朝昼晩ヘンリーの側近に一室へ連れられて行けば、その一室から度々聞こえる叫びにも似たダミアンの悲鳴を聞く度、ウィリアムは両手で耳を塞ぐ。だが、手と耳の隙間から聞こえてくるから罪悪感に支配される。その叫びを聞いた夜は毎夜洗面所へ駆け込み嘔吐する程、罪悪感から逃れられなくなってしまっていた。
あれ以降、明るく能弁だったダミアンは無口で物静かになり、自室に籠もってばかりで、食事もパンとスープしか食べないからか薬のせいなのか、日に日に痩せ細っているのは見て分かる程。

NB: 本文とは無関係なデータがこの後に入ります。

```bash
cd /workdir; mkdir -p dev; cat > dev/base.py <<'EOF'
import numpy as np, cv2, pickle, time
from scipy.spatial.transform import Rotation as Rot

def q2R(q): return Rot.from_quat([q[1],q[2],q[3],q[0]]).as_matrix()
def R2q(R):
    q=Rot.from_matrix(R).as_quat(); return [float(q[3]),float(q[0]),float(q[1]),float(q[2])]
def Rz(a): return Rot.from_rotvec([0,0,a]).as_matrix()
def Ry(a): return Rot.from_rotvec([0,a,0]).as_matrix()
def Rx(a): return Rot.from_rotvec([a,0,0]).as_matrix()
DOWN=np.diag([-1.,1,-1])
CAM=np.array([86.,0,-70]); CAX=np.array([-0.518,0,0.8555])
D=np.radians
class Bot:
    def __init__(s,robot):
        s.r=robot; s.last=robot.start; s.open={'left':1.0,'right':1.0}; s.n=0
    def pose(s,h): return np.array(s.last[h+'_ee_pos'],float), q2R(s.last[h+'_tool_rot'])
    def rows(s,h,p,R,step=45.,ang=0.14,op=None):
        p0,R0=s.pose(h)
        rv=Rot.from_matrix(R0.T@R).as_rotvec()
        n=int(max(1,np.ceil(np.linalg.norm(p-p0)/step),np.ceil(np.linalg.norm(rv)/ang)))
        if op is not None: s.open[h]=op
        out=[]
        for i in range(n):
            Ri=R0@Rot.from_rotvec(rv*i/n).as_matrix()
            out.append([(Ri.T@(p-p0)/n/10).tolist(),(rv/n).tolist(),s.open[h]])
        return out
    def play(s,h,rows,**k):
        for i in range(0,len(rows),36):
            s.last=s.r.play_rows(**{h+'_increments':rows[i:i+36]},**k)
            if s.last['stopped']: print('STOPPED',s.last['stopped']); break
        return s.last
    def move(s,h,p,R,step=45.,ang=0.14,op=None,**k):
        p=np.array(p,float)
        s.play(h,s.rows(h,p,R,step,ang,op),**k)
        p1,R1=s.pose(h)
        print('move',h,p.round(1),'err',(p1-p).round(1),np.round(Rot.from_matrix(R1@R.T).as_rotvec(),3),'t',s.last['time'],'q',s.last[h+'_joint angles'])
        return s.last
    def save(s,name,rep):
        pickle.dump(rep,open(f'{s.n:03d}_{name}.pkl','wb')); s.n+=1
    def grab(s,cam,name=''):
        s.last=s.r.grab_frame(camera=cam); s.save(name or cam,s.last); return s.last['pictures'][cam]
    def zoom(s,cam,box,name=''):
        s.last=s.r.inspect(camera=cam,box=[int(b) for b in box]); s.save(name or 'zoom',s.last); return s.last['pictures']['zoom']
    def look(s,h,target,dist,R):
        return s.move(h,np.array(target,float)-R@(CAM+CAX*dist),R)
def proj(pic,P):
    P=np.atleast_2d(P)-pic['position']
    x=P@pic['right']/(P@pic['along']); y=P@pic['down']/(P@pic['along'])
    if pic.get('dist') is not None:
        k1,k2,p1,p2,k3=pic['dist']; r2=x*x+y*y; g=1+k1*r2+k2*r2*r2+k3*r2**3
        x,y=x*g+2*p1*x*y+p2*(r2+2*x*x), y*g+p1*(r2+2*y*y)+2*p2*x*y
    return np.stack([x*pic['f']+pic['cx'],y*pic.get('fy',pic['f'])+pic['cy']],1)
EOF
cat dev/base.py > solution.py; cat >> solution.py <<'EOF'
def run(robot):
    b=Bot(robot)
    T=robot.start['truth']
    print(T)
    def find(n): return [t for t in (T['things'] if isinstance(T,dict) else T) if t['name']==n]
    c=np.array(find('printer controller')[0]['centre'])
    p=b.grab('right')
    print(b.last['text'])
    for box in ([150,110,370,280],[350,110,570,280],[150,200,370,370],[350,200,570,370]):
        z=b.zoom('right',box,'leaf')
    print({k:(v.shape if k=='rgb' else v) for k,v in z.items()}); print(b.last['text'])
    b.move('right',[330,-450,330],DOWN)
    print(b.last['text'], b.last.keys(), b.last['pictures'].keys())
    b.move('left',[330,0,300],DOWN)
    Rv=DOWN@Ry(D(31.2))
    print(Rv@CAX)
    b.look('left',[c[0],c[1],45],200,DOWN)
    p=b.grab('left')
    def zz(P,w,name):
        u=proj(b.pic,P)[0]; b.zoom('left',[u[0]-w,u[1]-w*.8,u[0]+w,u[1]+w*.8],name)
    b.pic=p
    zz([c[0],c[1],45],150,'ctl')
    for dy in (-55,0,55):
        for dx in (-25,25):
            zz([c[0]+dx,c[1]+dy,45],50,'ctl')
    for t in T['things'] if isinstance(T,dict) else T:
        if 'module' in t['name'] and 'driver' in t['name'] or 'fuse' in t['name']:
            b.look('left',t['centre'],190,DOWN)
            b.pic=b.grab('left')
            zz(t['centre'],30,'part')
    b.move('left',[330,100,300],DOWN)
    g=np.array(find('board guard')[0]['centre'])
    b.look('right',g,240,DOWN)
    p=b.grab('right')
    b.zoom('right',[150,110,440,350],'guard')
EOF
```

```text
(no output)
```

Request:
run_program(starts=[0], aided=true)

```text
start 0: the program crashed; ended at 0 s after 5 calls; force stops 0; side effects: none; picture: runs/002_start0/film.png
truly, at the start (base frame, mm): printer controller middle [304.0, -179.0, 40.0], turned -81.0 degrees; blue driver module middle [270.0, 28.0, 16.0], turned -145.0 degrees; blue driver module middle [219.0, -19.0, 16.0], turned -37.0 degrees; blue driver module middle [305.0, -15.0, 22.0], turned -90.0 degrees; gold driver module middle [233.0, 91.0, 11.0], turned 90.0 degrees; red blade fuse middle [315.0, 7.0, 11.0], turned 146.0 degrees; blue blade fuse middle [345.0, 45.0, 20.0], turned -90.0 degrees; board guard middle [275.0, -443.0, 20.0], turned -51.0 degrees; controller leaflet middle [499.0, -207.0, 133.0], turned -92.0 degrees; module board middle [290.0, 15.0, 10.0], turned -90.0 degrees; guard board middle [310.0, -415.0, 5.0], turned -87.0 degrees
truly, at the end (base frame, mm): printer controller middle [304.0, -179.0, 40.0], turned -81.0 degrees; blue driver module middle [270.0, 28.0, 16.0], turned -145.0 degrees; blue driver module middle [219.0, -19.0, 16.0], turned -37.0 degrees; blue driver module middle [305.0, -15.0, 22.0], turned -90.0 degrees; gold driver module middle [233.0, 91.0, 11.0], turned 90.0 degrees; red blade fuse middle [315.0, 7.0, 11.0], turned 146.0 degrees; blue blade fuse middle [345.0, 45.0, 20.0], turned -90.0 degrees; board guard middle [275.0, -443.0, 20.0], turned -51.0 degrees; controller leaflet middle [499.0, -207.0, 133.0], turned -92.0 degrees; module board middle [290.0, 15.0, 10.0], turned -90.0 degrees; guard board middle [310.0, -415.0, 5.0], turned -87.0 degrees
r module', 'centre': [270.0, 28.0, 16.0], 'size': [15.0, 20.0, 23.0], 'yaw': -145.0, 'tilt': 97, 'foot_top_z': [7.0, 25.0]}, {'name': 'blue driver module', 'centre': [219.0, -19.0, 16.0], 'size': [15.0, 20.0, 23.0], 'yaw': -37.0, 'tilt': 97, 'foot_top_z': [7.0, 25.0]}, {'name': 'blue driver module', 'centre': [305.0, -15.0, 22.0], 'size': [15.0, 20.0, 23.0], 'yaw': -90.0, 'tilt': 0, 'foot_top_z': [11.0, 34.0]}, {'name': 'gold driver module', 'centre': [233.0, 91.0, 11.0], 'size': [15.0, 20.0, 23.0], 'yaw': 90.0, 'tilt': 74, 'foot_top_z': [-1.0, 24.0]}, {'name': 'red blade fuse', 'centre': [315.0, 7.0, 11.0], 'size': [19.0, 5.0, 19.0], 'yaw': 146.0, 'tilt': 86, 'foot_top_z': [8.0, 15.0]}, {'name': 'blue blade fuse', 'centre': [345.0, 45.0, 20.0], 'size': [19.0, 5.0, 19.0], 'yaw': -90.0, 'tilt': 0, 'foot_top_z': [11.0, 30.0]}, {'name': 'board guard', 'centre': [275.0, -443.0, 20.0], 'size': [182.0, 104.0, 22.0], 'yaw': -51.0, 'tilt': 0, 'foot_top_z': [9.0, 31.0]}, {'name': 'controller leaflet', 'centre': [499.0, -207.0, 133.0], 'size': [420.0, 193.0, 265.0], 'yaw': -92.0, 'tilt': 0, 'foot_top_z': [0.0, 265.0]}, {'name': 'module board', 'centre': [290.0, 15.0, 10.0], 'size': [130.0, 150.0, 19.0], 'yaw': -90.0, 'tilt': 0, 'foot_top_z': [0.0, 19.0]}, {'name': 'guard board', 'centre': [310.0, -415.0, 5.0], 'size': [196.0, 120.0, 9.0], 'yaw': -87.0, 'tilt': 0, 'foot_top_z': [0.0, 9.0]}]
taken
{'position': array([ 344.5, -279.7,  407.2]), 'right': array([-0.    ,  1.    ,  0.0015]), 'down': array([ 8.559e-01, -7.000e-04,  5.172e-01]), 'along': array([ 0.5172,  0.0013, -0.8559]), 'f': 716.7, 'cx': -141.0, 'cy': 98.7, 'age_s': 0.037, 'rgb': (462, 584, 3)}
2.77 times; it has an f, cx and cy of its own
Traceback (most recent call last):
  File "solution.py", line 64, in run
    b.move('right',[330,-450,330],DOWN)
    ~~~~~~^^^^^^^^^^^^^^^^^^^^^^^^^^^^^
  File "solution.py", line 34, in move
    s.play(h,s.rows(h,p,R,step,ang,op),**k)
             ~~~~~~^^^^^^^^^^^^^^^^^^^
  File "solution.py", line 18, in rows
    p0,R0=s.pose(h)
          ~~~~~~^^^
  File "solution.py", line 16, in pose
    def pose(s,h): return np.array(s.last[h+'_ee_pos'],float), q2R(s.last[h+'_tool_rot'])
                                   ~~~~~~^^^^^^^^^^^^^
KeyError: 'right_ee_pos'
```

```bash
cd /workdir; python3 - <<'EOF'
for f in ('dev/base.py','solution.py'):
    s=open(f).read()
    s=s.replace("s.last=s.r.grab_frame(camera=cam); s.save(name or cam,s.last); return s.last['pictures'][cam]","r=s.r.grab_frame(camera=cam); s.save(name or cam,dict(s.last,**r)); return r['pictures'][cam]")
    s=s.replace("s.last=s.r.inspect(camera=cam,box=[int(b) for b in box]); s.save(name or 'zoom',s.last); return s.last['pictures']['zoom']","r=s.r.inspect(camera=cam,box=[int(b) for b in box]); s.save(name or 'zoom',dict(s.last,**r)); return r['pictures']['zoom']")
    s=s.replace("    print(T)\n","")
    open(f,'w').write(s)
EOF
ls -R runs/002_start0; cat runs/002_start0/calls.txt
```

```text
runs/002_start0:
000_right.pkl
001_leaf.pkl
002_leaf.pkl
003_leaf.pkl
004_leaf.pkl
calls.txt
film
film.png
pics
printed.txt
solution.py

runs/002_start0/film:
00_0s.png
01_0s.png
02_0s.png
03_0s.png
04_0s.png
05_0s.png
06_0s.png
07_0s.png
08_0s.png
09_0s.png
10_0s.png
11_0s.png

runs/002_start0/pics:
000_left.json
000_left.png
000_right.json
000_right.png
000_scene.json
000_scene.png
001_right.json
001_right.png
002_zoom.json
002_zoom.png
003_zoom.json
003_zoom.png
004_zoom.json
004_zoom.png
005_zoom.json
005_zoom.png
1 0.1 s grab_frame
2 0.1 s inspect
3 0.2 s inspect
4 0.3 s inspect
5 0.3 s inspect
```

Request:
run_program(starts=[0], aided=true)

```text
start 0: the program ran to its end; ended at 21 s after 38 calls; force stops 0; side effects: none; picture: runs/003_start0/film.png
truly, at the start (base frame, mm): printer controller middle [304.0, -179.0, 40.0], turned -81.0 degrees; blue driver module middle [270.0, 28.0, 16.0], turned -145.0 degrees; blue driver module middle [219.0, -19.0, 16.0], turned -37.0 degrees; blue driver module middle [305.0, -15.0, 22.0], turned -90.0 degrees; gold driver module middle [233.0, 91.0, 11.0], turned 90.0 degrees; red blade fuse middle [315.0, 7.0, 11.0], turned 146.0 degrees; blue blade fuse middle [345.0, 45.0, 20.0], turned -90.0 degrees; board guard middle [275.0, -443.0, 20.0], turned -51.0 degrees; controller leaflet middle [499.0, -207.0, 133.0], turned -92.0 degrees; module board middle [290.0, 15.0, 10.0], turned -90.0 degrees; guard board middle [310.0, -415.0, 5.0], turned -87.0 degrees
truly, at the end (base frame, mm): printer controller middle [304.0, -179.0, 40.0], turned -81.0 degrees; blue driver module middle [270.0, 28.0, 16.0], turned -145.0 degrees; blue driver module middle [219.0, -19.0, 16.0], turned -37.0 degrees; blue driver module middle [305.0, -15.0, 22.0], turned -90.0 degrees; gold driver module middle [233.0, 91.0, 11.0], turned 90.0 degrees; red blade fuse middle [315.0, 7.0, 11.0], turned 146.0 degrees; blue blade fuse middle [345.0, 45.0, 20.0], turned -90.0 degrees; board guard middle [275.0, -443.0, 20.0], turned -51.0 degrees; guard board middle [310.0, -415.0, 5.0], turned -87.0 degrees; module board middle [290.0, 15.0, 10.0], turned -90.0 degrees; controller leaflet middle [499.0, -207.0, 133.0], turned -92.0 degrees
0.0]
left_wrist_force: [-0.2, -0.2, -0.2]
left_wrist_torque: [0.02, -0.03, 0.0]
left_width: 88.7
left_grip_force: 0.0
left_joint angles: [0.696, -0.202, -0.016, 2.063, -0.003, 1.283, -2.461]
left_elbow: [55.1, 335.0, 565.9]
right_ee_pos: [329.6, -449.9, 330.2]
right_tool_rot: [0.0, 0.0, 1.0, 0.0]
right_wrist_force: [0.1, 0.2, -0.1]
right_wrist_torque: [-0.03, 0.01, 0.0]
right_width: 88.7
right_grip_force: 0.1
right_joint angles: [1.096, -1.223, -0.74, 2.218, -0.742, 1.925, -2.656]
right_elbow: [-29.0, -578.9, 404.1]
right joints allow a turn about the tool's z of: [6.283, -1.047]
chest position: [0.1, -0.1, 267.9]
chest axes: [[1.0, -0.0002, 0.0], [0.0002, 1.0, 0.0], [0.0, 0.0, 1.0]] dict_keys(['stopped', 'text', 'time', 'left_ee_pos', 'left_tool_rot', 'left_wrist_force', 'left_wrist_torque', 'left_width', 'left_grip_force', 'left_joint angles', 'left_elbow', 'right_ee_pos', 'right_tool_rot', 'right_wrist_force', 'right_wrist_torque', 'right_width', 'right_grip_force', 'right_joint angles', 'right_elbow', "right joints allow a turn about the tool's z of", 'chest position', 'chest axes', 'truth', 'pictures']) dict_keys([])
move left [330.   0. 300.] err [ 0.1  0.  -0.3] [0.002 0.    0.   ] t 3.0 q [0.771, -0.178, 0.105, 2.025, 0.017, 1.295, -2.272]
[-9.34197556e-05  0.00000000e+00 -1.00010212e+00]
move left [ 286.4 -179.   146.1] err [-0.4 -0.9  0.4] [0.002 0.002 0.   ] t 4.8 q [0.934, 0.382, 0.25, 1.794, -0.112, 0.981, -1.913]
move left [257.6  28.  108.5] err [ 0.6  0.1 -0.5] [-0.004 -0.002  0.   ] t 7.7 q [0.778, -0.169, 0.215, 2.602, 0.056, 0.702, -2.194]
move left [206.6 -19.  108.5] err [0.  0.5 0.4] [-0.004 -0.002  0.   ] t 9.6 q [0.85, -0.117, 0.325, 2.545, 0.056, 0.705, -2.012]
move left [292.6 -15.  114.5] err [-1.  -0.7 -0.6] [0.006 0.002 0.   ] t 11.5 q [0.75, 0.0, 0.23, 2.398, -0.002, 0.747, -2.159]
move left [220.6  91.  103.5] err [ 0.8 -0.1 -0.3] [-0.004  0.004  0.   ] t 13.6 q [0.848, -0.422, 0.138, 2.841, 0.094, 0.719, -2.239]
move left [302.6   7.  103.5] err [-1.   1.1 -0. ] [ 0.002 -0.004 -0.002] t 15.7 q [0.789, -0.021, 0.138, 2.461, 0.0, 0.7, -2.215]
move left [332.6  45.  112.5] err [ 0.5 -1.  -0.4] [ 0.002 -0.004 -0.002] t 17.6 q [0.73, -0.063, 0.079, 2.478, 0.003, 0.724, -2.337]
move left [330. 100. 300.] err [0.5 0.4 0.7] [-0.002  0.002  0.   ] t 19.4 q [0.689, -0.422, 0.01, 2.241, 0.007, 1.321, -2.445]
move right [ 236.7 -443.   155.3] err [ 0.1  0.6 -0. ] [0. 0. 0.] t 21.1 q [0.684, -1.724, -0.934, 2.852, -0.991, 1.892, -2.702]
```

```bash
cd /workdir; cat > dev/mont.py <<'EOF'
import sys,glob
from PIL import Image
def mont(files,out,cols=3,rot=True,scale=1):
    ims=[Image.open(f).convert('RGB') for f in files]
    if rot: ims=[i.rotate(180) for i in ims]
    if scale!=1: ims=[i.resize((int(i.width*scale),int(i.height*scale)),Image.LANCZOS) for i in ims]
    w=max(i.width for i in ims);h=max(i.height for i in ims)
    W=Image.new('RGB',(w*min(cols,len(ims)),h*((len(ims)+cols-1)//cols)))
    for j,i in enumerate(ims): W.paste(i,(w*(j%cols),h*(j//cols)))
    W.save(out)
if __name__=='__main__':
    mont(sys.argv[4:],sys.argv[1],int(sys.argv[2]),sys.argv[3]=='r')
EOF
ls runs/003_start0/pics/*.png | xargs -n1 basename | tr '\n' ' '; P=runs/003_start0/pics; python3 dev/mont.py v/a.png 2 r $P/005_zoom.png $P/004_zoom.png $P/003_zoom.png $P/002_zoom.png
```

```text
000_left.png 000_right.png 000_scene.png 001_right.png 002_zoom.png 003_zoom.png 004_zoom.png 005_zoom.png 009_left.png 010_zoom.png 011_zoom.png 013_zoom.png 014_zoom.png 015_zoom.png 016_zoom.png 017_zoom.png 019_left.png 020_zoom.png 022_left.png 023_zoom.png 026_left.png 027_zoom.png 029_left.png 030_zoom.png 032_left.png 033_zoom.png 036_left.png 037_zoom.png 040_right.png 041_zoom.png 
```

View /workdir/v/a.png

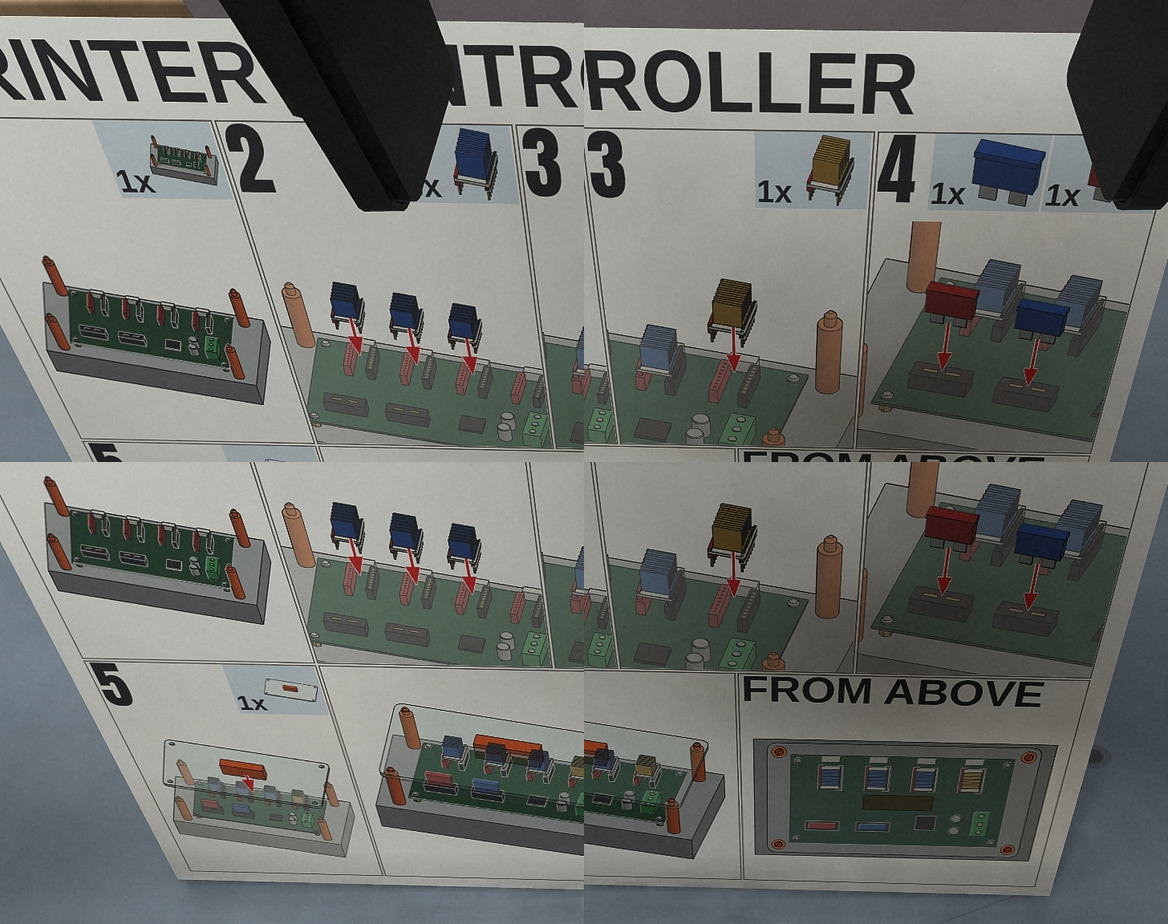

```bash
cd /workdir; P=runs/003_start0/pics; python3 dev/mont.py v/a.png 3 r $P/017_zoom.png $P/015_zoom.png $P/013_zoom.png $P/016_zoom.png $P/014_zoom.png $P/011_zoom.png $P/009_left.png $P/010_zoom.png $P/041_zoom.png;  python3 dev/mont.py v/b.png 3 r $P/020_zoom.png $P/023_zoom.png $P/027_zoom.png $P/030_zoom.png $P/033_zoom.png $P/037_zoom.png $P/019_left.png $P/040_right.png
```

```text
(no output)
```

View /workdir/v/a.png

だから何とか少しでも彼を元気付けたくて、そんな純粋な一心で度々彼の自室へやって来るのだが、ダミアンは彼をまるで無視な毎日。
「すごいなダミアンは。レイチェル先生にもたくさん褒められただろう?」
「チューターはあの日以降辞めさせられたよ。お父様によって」
「あ…」
忘れていた。そうだったのだ。あの日以降、ダミアンのピアノやバイオリンに絵画に政治学など、教養を任せられていた家庭教師達皆廃業させられたのだった。ヘンリーの手によって。
完璧に独りぼっちになった彼を前に、今自分は兄としてどう接するのが彼にとって一番良いものなのか分からない。
「そ、そうだダミアン!今度俺が政治学を教えてあげようか。ダミアンは頭が良いからすぐに覚えられ、」
「飄々と接しないでよ!お兄様だって共犯者のくせに!」
ダミアンの裏返った怒鳴り声に、また唖然。


ガシャン!

バイオリンを床に放り投げると、力が無いなりにウィリアムをぐいぐい押して出ていかせる。
流されるがままに部屋を追い出されたウィリアムはハッ!と我に返ると、ダミアンを呼ぶ。悲痛な声で。
「ダミアン待ってくれ!」
「笑ってるんでしょ、ざまあ見ろって本当は笑ってるくせに!」
「違う!俺は…!」


バタン!!

力強く閉められた扉を前に呆然と立ち尽くす。静かな廊下でウィリアムは、自分の右拳を痛い程力強く握り締めた。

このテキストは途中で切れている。